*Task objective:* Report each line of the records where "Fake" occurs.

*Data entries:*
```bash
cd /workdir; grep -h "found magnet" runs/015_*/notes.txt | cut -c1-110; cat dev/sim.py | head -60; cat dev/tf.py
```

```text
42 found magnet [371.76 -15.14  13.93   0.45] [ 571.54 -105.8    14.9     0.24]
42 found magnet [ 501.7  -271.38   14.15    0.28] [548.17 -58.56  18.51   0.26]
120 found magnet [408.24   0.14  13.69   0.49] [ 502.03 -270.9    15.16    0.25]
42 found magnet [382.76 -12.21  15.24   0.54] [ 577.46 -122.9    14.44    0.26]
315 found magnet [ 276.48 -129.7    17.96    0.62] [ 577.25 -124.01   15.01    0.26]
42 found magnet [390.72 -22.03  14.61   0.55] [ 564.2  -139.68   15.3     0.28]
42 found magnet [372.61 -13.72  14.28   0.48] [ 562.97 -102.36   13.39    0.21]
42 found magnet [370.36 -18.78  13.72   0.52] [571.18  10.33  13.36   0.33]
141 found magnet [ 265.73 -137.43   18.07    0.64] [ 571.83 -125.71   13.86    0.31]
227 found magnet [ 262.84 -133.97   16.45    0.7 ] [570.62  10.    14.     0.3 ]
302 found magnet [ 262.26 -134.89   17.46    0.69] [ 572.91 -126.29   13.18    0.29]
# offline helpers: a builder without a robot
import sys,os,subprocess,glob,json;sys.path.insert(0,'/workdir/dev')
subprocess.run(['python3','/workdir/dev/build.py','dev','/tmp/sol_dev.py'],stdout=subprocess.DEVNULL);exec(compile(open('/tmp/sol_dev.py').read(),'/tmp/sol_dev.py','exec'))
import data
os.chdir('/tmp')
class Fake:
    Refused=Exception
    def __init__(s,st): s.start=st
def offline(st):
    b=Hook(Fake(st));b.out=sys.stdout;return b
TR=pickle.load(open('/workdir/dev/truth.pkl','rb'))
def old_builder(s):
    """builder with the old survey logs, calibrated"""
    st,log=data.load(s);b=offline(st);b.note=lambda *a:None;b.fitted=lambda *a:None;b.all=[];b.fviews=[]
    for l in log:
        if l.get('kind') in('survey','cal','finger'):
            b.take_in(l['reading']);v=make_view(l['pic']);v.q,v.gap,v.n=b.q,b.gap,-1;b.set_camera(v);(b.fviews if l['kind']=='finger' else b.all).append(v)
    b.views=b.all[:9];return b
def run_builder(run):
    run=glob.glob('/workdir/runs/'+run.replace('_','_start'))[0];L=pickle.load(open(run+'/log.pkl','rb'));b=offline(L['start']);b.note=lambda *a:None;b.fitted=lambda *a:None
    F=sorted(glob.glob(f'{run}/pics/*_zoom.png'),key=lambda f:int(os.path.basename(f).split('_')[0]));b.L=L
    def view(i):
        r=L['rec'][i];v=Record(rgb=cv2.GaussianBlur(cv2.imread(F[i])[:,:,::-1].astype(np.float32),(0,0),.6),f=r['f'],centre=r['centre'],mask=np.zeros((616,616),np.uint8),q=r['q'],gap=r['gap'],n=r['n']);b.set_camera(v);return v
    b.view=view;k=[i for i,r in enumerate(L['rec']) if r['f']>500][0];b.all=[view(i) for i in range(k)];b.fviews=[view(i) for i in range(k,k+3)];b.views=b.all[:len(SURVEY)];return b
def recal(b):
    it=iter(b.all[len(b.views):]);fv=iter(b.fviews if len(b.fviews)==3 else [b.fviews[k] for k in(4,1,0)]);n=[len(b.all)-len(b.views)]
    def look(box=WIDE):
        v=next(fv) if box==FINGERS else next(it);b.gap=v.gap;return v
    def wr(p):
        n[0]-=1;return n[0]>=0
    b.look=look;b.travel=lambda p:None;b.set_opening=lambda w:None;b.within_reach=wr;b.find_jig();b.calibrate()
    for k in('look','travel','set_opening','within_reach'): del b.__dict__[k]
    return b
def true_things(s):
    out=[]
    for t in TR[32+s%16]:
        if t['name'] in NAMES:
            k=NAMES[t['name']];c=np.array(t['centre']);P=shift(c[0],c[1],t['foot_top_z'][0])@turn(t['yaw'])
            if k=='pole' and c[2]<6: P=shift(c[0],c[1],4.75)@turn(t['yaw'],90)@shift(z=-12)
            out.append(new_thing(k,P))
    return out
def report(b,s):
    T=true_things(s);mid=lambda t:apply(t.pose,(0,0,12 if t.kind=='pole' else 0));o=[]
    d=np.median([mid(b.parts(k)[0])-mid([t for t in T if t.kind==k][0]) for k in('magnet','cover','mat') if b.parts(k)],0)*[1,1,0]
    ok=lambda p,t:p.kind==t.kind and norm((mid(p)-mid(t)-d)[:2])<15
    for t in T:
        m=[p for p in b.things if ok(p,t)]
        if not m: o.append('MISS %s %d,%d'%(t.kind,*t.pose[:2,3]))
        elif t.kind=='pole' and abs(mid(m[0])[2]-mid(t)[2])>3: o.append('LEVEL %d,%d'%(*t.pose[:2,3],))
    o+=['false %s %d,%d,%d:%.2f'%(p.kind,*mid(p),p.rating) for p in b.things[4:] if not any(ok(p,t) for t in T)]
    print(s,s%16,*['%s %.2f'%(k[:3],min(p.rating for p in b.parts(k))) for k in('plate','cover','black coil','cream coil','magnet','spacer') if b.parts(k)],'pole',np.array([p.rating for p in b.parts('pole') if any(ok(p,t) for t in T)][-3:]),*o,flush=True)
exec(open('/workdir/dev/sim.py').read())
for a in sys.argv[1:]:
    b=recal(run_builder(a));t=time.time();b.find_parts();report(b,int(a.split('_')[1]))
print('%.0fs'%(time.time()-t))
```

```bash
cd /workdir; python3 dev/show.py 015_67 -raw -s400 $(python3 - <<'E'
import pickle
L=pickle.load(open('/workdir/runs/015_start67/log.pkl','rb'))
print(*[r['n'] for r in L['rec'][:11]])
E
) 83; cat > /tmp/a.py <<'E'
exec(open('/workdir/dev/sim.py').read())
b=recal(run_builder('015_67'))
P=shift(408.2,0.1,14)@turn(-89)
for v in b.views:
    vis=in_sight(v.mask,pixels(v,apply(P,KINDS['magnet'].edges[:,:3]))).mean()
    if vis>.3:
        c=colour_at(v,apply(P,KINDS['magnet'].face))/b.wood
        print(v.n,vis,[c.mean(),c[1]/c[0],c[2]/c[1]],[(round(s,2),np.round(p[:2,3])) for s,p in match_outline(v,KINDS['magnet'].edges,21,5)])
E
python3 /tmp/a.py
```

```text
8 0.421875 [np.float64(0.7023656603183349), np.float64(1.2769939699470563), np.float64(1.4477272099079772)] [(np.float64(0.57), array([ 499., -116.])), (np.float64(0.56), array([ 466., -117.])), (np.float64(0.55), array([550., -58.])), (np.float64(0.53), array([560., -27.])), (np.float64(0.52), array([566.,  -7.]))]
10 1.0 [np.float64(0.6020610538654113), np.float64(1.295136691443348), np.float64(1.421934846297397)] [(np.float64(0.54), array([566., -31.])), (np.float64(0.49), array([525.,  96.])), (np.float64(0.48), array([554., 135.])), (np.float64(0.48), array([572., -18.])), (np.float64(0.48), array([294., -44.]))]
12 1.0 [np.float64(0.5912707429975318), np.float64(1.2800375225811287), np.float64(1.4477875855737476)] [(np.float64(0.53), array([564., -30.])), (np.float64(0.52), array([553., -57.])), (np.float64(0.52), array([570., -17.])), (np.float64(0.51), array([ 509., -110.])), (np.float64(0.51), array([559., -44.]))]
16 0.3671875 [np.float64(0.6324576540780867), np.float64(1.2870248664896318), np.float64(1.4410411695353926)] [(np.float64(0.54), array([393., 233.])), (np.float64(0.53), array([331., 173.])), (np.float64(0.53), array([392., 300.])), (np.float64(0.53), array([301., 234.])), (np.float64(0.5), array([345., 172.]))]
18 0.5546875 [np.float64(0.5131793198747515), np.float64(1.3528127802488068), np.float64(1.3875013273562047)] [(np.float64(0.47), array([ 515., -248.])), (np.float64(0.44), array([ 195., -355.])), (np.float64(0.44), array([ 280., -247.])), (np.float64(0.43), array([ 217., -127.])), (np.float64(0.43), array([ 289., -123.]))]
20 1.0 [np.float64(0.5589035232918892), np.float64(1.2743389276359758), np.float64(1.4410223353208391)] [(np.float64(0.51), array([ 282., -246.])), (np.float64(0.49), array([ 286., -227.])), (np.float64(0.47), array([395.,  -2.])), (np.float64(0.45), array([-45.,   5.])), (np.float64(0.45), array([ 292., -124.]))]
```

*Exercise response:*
class Fake:
    b=Hook(Fake(st));b.out=sys.stdout;return b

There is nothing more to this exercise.